What Lies Between Us

When I come out, people hug me and kiss my cheeks. Amma and Thatha are beaming. No one can say Amma hasn’t done everything the proper way for me. We have dinner, and then I slice into a cake covered in pink-icing roses that tumble down onto the mirrored platter, hold up a piece so that Amma and then Thatha can take a bite. They feed me too, pride and love glistening in their eyes.

Later Puime and I sit with the women as the men go outside. We drink lime juice or Fanta, and the women tell stories of calamity. There are misfortunes of the financial, emotional, or physical sort. But the most important are the disasters of love.

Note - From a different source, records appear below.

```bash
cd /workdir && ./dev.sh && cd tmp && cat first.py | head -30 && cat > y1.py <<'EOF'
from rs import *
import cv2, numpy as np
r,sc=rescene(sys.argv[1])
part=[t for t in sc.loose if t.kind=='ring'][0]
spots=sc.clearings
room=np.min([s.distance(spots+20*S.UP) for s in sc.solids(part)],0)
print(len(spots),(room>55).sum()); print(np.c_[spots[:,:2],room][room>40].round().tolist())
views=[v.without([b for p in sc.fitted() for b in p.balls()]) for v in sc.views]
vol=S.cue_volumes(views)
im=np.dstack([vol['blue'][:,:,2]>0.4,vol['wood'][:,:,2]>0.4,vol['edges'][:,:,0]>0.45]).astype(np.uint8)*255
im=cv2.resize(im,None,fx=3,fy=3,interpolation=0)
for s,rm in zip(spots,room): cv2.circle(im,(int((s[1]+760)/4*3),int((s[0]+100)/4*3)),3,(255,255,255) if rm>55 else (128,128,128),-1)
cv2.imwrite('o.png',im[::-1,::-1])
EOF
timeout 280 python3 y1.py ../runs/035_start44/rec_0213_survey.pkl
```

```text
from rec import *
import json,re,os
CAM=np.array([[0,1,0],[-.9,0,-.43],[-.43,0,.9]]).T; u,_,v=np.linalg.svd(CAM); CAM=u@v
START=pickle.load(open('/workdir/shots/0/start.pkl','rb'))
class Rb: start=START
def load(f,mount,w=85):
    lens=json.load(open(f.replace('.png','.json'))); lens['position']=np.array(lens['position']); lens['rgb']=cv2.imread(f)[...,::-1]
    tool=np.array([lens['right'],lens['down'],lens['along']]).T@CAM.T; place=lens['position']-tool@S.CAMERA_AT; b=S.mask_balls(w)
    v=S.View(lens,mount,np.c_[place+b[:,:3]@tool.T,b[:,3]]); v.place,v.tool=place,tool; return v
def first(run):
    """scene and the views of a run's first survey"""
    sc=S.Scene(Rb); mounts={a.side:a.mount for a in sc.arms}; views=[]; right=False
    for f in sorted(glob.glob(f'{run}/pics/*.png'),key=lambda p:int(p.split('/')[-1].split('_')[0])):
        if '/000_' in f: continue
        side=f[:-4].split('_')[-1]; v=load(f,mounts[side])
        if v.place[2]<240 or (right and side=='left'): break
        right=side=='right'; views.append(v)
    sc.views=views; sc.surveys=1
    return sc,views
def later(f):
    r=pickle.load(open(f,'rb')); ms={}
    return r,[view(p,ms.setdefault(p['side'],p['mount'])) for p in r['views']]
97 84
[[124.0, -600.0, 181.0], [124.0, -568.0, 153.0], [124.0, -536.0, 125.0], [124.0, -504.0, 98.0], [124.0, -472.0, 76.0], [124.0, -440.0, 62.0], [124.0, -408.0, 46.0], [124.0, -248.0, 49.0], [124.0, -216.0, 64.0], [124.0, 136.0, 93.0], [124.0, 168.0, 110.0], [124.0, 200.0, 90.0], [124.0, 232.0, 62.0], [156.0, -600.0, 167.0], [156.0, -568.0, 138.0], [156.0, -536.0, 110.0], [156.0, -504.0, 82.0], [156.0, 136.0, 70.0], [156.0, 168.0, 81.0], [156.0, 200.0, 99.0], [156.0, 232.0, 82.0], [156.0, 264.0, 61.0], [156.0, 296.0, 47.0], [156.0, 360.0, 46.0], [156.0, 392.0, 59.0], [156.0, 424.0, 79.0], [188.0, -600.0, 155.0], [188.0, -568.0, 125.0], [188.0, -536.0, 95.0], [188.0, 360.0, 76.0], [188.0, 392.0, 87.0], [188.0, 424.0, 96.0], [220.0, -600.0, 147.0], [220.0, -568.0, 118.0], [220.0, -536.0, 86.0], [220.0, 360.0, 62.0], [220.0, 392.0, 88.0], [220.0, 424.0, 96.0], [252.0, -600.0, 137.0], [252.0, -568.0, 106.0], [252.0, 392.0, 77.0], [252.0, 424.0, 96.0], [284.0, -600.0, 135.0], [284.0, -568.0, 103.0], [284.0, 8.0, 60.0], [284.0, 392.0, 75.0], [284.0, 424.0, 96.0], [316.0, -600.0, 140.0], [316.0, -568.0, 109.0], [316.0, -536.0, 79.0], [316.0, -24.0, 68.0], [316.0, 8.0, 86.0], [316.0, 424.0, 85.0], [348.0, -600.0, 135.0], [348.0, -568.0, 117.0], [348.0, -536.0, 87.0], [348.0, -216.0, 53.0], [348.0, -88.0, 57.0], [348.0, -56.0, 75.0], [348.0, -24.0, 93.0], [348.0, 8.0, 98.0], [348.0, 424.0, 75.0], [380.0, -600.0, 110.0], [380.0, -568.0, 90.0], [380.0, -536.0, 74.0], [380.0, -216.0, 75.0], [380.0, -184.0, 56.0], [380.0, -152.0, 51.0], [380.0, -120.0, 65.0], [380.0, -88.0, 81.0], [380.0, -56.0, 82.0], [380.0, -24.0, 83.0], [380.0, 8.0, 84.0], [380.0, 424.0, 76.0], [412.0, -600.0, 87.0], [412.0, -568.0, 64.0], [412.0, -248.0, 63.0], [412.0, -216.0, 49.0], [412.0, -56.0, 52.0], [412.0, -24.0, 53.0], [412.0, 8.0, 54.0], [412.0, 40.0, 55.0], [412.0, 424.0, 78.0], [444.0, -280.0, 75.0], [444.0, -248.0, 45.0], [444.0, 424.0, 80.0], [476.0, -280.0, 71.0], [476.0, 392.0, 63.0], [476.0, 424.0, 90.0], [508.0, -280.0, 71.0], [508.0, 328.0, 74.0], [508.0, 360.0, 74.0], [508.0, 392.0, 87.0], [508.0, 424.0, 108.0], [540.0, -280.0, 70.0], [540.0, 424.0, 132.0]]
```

A woman begins: “Have you heard about the Somarathna girl?”

The rest of them lean in, hungry for the tale. “No men, I knew something must have happened with that one. We haven’t seen her for months, and she was always a little wild, isn’t it? Always people were saying this and that about that one.”

Another chimes in. “Suddenly there was a proposal and a wedding. I didn’t even have time to get a proper sari done. Fancy reception at the Galle Face Hotel.” She sniffs so that we all know she thinks the family was putting on airs, continues, “But I always thought something funny was behind it. Aiyo, give us the details, will you? What happened?”

The first woman arches her eyebrow. “I can’t tell anything. The mother swore me to secrecy. Absolute”—she puts a manicured finger to her lips—“secrecy.”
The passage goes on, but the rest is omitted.